His work perpetuates through his army of students. A full professor at
State University of New York College at Old Westbury, he’s taught modern
day Investigative Journalism for 30 years, encouraging his students to
live up to their responsibility of becoming truth seekers for public
good.
Said a former student, journalist and editor Annette Hinkle, “What I
really remember about Karl as a teacher was that he saw those who took
his class, not as students, but as fellow journalists. He shared his
passion for asking hard questions and did not accept pat answers. From
Freedom of Information laws to finding sources on the inside, he
challenged his students to dig deeper when something piqued their
interest or didn’t seem right.“
Grossman’s influence still inspires her. “Sending writers out to uncover
information that the public has the right to know is a big part of what
we do at weekly community newspapers.

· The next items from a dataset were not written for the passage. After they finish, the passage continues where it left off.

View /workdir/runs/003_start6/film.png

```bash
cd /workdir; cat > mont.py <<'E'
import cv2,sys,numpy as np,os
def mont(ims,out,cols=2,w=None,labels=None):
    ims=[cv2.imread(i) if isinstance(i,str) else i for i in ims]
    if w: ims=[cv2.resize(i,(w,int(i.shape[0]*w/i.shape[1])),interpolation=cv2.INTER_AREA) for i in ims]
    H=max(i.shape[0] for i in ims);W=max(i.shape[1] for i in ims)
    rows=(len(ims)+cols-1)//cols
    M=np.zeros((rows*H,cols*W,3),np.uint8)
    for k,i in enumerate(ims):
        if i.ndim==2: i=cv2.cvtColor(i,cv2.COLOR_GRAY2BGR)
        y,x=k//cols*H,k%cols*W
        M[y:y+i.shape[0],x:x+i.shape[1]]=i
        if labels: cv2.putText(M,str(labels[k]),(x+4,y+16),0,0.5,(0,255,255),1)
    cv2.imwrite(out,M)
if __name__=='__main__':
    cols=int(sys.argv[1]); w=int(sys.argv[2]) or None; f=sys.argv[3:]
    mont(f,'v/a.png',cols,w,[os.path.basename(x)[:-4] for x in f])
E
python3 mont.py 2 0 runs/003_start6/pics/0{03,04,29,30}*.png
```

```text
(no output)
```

It’s a basic right for journalists
and Karl has long made it his job to impress that fact upon his
students,” said Hinkle.
Grossman’s awards for investigative reporting include the George Polk,
Generoso Pope, James Aronson and John Peter Zenger Awards, the New York
Press Association, Press Club of Long Island, Society of Professional
Journalists, Psychologists for Social Responsibility, Citizens Campaign
for the Environment, New York Civil Liberties Union, Long Island
Coalition for Fair Broadcasting, Citizens Energy Council and Friends of
the Earth.
“Across his more than four decades of investigative work, Karl has made
his mark by examining both the heavily cited and, perhaps most
importantly, frequently not cited pros and cons of policy and debate as
they relate to the environment, sustainability, and energy issues.
Equally if not more important is his continuous call for accountability
at every level of our society on these issues. He has paired this
pursuit with a level of excellence in the classroom that prepares young
journalists not only to report on the news of today but to seek out the
impacts such news will have on our tomorrows.”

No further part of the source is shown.